Criada em setembro, a marca vende já para a Escandinávia, mas Lasse Logstrup Jespersen pretende alargar na Europa, bem como reforçar a posição em mercados como Japão, EUA e Canadá, onde já tem alguns clientes. “Queremos cimentar os valores da empresa, somos trabalhadores, leais e honestos, estando disponíveis não apenas para servir os nossos clientes, mas para sermos uma plataforma para as fábricas portuguesas venderem os seus produtos”, frisa.

Lemon Jelly

A festejar cinco anos está a Lemon Jelly, da Procalçado, de Vila Nova de Gaia, que, em 2017, cresceu a dois dígitos. “É fruto da estratégia de consolidação em países europeus, que se estão a tornar líderes nesta área, e alguma expansão na América do Norte e na Ásia”, explica o administrador José Pinto.

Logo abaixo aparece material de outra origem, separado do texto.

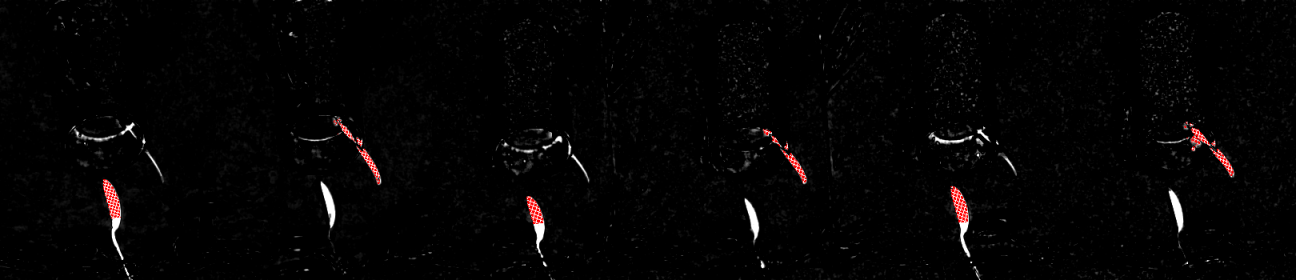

Com uma faturação superior a 25 milhões, o grupo Procalçado dá emprego a 400 pessoas. Inovação e digital são as áreas de grande aposta: cerca de 100 mil euros foram aplicados numa nova plataforma de vendas online, para aumentar a exposição internacional da marca e contornar as dificuldades do retalho multimarca, a que acresce mais um milhão de euros na área de desenvolvimento de novos produtos e materiais.

Em crescimento, a Procalçado precisa de reforçar os seus quadros, mas a contratação está difícil. “Não é, sequer, uma questão salarial. É uma mudança de mentalidades. Os jovens querem trabalhar em projetos com que se identifiquem e em empresas que os inspirem. Precisamos de aprender a ouvi-los e até a mudar o layout das empresas, porque hoje o modelo é a Google, a Apple e a Farfetch”, diz José Pinto. “Não vale a pena queixarmo-nos. As empresas é que têm de mudar”.